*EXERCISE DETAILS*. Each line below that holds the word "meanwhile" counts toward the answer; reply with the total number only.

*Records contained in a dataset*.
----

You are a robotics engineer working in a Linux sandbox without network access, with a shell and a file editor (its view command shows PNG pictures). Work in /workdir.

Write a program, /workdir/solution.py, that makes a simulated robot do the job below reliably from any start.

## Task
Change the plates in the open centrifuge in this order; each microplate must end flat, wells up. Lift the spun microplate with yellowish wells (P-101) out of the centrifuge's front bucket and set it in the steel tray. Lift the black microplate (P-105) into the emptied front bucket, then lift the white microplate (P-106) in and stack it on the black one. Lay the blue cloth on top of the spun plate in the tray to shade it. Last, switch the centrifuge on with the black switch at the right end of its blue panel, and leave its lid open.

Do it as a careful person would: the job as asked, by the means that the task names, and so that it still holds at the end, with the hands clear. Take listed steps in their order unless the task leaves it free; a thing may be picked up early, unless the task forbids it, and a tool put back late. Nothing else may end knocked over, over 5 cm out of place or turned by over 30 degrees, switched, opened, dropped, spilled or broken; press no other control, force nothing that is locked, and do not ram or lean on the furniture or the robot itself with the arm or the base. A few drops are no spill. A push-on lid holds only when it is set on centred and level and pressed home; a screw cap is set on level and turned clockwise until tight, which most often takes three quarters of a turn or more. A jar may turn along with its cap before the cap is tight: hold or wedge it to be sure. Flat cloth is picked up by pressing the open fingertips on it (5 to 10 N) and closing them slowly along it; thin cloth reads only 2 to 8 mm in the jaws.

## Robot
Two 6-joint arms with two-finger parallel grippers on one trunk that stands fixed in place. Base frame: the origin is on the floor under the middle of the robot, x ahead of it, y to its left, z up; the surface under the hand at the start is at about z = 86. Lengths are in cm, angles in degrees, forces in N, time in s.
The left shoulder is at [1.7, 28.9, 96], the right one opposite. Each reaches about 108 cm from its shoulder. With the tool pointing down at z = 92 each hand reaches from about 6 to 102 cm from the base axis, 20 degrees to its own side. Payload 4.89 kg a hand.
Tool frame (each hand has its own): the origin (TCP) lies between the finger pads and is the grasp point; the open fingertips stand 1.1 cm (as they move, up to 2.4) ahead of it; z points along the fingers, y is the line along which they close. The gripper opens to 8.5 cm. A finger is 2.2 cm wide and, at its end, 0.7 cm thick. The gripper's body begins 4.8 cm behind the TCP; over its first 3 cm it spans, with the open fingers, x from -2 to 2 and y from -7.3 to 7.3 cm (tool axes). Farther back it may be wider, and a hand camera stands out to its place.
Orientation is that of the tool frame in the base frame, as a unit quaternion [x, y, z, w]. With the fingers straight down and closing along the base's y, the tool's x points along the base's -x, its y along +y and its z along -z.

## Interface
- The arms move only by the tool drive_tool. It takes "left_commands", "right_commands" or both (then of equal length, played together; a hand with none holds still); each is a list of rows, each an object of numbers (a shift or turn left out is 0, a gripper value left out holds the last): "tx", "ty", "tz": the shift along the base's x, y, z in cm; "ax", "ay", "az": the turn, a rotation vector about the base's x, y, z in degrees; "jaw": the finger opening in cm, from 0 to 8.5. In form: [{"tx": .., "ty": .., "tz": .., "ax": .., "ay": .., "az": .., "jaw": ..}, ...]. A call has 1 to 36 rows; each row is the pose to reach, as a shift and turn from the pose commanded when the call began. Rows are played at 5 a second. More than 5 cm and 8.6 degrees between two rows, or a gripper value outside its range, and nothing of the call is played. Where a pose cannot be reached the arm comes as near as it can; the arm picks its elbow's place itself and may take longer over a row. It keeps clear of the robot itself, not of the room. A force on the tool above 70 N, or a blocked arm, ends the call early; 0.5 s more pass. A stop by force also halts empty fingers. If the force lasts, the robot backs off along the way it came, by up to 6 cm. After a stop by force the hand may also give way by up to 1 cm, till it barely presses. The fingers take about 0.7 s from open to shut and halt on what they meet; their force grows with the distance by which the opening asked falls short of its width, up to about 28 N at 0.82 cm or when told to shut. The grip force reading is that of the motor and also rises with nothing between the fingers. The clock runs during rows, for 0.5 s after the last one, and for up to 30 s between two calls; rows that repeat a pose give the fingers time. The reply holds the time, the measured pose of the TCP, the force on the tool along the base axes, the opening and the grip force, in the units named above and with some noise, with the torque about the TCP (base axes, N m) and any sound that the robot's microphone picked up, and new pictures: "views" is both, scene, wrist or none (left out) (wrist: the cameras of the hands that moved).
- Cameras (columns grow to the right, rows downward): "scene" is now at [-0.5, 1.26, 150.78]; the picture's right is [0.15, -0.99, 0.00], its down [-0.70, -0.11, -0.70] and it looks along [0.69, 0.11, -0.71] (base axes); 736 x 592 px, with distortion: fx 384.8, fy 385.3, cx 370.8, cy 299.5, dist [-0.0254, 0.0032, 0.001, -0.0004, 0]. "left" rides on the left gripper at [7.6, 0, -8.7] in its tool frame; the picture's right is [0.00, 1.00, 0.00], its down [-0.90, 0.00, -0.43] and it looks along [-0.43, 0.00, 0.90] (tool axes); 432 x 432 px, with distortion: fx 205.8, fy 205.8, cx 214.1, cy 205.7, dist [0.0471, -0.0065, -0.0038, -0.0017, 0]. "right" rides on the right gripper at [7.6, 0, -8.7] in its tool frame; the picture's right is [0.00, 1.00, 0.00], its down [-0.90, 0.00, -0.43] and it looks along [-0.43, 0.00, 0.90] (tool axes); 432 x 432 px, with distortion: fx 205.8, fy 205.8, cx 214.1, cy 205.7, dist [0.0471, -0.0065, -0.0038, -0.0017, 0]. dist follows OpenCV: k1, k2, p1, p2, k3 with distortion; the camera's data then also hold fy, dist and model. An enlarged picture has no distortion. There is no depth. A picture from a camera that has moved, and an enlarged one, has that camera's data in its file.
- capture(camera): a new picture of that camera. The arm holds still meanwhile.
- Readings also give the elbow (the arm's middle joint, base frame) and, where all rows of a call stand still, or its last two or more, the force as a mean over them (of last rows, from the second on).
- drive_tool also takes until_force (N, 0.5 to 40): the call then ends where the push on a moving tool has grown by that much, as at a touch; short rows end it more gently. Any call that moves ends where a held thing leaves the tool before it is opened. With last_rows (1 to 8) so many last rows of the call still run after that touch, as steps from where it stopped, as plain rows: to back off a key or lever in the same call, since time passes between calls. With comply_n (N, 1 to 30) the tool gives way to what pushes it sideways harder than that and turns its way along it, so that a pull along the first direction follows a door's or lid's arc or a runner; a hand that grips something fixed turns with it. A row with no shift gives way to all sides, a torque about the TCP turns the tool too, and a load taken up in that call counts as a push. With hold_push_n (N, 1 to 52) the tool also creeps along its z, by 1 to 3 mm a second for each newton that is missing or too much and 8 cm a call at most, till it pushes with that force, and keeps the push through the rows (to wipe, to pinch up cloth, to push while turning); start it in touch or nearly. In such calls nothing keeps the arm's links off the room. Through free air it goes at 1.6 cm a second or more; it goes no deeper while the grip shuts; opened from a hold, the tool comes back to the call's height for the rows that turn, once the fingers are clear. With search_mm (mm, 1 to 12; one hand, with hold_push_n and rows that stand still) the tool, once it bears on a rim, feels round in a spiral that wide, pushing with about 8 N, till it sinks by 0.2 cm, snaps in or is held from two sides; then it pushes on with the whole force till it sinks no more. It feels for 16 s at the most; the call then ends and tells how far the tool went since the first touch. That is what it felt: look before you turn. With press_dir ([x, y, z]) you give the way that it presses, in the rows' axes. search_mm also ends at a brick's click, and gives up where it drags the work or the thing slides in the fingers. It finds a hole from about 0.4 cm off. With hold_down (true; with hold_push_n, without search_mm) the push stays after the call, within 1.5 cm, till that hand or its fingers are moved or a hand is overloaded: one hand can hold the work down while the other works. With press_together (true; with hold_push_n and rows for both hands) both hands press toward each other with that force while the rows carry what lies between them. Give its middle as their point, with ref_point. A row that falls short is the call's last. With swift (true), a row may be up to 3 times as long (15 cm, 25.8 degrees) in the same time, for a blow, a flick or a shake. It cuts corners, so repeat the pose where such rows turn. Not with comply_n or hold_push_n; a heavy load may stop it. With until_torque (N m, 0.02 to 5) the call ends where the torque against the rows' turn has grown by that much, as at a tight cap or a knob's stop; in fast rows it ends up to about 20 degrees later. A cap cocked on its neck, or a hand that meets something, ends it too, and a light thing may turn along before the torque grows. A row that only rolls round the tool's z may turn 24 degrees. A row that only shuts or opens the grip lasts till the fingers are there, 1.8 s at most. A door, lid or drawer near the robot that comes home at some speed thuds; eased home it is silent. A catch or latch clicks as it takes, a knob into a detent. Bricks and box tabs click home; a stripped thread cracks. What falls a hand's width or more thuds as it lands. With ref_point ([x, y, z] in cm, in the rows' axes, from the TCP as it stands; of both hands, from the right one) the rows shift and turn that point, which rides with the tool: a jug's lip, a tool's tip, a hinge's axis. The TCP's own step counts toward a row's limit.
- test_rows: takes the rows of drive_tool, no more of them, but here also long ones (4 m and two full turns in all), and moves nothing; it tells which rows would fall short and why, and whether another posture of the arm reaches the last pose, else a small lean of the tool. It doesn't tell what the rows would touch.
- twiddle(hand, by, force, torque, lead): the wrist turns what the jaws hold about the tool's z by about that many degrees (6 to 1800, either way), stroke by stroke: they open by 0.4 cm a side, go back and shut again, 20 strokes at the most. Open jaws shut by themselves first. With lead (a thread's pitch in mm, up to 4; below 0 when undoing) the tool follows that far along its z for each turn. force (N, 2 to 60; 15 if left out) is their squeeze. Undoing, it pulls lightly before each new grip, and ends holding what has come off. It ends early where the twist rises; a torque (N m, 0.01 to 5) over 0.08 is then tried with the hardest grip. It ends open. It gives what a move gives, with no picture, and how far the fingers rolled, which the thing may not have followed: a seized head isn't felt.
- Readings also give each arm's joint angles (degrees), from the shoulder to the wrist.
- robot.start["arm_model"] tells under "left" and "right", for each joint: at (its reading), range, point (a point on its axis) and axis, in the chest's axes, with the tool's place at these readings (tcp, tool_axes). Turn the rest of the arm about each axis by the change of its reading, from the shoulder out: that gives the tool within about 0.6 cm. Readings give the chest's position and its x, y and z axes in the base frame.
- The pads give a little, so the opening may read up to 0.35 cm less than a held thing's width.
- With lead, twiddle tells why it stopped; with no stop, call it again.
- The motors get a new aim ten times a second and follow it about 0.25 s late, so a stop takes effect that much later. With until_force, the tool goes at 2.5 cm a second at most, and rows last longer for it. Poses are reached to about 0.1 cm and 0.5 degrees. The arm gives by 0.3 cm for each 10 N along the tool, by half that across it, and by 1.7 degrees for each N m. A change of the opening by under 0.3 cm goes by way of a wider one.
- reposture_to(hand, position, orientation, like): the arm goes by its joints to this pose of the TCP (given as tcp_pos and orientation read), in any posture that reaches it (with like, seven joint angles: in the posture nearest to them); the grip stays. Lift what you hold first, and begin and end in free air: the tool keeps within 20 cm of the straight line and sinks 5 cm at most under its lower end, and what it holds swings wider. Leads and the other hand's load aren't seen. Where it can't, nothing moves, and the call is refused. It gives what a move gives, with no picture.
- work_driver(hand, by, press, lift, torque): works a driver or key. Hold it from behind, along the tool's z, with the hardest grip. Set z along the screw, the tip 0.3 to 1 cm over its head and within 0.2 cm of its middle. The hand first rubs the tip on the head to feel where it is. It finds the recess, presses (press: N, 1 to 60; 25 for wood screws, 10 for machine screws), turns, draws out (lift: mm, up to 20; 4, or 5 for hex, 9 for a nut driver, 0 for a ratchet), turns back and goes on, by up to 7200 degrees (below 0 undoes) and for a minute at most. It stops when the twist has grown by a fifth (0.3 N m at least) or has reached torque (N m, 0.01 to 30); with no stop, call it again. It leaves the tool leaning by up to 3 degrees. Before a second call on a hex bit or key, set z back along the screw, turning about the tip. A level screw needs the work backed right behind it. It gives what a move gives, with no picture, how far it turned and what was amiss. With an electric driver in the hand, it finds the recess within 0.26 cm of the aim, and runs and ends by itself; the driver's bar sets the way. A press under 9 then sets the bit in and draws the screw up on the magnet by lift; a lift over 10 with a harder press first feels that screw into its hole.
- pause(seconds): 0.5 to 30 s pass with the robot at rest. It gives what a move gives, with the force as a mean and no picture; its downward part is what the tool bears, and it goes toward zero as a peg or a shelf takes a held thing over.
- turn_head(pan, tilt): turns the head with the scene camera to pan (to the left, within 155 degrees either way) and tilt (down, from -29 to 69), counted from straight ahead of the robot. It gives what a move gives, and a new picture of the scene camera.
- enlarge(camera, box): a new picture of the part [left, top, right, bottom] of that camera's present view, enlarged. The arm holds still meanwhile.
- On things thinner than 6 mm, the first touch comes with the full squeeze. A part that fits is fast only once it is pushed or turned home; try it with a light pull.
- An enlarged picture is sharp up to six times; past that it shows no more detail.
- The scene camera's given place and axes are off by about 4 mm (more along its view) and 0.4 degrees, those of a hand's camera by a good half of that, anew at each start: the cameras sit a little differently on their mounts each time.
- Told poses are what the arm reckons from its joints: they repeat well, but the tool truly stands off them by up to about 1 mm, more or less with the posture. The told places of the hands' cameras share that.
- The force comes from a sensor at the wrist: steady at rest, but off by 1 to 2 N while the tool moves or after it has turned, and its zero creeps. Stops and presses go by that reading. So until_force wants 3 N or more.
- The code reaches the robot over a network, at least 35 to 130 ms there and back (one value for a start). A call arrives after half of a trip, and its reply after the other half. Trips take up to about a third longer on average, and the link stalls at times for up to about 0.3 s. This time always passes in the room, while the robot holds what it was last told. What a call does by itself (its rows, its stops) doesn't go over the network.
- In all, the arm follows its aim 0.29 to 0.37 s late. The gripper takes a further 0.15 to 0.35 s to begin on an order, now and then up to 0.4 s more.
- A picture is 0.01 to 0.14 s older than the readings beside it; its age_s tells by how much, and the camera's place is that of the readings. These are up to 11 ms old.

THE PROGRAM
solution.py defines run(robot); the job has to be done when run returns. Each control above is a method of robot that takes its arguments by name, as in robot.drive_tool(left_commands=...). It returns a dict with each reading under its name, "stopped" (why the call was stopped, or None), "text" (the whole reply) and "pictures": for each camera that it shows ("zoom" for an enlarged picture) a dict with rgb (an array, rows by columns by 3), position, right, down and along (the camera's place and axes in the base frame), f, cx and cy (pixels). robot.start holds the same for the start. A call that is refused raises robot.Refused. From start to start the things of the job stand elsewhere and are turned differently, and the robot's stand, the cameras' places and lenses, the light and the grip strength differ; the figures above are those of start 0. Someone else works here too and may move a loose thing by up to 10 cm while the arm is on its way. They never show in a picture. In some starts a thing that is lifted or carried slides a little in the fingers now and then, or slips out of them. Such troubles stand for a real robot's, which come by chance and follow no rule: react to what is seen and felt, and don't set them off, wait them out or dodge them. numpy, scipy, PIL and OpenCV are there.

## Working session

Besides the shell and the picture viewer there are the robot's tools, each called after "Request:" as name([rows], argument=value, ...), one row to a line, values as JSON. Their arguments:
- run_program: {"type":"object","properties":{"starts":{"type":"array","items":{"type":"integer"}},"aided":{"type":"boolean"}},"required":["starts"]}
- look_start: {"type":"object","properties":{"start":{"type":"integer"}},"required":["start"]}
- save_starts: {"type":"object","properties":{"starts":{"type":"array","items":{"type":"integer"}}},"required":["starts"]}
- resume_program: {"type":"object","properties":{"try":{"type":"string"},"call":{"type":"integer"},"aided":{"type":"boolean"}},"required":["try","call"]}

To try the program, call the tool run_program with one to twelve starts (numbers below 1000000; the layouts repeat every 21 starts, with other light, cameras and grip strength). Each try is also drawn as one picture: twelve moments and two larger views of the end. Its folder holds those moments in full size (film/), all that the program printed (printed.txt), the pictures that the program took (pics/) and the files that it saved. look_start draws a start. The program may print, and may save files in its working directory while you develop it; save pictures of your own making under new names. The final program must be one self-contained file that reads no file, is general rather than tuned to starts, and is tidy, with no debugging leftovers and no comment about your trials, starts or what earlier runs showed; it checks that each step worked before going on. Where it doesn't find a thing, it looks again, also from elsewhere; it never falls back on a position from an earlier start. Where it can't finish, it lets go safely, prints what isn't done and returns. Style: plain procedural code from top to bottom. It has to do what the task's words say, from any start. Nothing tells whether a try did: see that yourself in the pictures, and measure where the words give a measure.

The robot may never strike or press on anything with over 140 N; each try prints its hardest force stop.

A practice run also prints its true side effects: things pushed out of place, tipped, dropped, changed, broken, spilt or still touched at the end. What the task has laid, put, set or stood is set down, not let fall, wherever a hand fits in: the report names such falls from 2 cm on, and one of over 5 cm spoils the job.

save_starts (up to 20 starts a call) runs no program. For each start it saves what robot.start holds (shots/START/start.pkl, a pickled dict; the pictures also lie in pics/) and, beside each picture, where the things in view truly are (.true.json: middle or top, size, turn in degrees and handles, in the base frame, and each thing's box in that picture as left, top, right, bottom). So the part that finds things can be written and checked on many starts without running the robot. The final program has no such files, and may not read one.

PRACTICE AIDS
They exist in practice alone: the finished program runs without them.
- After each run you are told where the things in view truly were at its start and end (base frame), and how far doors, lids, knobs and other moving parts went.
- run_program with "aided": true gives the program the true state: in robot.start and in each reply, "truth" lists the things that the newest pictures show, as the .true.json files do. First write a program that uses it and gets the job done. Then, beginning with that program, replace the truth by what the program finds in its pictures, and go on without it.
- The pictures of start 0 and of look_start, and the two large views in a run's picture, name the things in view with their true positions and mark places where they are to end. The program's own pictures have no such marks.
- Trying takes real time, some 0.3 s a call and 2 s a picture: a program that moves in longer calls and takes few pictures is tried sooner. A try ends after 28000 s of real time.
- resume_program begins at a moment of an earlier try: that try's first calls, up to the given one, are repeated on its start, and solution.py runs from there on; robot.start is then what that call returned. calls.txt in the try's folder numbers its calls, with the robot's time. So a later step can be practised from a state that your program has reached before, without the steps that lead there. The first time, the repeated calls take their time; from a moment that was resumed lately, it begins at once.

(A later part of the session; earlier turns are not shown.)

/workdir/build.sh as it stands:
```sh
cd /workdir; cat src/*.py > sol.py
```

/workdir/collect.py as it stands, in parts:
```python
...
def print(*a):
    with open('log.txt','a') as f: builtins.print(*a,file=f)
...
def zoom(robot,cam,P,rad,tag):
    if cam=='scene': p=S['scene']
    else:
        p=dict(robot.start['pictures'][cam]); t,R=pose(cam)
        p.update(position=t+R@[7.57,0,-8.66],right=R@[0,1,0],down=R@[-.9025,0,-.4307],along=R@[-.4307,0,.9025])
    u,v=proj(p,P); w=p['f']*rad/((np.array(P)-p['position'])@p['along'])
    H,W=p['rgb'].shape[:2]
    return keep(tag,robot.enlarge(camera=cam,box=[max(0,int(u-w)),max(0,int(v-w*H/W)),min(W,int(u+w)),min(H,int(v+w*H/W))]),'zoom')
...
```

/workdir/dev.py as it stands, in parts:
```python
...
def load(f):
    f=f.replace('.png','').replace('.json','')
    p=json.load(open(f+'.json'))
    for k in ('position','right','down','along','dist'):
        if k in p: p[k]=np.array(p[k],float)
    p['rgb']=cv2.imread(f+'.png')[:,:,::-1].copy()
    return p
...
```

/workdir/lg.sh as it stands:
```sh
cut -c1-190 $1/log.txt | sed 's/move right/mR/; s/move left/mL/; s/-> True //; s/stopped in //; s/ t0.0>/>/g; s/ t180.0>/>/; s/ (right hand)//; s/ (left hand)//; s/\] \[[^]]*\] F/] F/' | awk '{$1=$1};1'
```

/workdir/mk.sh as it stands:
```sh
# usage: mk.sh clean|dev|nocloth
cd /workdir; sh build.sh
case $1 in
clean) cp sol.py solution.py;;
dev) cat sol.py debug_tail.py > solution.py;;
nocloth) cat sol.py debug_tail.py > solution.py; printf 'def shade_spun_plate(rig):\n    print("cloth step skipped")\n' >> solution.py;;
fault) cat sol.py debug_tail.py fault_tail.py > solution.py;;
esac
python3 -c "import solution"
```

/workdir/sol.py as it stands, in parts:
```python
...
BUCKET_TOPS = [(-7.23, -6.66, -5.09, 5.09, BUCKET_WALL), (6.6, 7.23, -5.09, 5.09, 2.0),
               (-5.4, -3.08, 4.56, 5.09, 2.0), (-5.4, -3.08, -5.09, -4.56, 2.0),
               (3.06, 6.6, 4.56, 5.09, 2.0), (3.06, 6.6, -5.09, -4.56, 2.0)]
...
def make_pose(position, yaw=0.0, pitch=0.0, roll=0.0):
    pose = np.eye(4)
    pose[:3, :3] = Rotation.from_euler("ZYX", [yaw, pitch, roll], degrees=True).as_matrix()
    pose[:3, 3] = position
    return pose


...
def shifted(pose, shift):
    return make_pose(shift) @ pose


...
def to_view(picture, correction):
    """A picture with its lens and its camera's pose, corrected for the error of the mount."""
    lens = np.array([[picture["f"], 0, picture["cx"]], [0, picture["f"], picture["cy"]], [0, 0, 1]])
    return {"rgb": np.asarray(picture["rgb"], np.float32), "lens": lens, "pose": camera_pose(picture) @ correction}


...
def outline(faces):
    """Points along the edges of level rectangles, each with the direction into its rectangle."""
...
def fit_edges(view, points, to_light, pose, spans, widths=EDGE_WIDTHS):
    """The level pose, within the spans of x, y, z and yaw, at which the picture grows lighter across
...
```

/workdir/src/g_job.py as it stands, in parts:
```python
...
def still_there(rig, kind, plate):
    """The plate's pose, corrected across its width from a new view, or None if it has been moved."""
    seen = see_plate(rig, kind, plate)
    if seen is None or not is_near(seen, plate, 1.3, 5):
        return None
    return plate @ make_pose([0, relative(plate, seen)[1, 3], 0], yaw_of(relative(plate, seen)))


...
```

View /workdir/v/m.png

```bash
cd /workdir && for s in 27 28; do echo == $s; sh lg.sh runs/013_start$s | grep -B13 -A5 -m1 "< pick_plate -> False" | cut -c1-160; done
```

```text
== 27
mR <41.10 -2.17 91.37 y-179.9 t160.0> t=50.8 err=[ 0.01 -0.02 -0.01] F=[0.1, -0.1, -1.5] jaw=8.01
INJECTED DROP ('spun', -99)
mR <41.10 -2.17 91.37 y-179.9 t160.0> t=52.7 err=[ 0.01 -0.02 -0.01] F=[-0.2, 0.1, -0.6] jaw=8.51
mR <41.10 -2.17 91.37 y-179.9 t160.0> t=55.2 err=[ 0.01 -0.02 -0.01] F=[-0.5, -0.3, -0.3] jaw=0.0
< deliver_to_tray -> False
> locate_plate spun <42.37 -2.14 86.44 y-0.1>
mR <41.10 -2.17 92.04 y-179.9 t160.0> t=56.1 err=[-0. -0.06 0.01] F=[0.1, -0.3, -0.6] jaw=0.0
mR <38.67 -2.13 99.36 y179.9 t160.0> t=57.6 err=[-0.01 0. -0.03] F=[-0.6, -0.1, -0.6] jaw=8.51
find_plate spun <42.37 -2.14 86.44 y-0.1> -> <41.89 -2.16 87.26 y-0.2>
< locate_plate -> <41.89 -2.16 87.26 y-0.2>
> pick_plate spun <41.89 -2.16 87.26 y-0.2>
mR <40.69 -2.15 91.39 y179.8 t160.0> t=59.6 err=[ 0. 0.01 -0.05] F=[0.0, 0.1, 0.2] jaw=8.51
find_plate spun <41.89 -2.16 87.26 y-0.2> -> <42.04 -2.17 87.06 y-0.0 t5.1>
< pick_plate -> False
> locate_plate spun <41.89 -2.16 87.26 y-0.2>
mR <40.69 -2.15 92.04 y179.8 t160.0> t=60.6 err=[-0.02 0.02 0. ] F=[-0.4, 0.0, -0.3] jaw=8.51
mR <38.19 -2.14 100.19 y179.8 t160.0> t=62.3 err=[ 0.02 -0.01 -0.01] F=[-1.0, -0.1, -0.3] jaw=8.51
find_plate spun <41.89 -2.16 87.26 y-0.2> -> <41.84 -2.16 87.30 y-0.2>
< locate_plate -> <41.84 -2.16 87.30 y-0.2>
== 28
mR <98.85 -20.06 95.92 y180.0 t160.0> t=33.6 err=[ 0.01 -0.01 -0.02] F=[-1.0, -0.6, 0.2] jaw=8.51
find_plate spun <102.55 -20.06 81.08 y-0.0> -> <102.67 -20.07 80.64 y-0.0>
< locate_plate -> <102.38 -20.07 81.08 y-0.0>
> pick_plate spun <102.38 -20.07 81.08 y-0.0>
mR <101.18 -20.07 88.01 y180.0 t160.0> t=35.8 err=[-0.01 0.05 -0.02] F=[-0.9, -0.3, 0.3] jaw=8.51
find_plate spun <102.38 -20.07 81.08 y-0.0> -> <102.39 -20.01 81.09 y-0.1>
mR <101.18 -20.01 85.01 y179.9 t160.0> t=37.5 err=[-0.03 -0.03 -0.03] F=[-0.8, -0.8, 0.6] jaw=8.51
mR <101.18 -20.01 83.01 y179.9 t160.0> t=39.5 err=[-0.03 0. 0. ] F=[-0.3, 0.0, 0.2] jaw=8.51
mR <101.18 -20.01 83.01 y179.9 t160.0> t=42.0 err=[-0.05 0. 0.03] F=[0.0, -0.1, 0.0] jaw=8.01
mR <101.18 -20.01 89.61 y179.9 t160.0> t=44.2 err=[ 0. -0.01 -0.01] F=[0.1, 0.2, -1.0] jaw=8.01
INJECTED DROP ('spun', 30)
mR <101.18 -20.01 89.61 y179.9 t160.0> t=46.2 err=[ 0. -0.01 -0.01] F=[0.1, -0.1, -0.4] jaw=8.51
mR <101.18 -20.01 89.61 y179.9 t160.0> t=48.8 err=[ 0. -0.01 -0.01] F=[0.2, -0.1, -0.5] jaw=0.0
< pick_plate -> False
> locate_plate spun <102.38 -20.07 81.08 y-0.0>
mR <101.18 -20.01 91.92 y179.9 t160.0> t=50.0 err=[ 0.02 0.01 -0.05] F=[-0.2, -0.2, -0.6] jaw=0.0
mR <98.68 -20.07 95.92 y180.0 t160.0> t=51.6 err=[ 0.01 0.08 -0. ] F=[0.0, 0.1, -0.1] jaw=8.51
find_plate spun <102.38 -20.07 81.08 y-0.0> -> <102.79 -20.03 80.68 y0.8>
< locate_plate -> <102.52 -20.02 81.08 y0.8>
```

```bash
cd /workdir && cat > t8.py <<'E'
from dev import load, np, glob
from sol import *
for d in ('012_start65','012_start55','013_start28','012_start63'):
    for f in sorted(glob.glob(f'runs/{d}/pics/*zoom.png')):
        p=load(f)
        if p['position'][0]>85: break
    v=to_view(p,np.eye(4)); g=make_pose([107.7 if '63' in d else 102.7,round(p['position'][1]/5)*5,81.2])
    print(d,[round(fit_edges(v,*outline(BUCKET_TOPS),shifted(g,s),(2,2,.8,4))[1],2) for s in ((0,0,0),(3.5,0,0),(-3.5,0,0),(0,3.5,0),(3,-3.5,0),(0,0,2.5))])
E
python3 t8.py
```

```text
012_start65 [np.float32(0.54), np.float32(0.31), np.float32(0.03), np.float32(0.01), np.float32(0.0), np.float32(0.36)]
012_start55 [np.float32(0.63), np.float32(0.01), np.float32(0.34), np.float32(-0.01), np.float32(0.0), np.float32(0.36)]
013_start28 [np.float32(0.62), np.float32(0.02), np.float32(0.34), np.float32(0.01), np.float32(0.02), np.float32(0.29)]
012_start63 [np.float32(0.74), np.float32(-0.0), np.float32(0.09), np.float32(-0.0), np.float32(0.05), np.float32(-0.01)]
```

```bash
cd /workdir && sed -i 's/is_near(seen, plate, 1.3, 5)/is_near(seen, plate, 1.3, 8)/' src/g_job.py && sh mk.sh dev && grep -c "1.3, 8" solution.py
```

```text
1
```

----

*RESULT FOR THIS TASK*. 2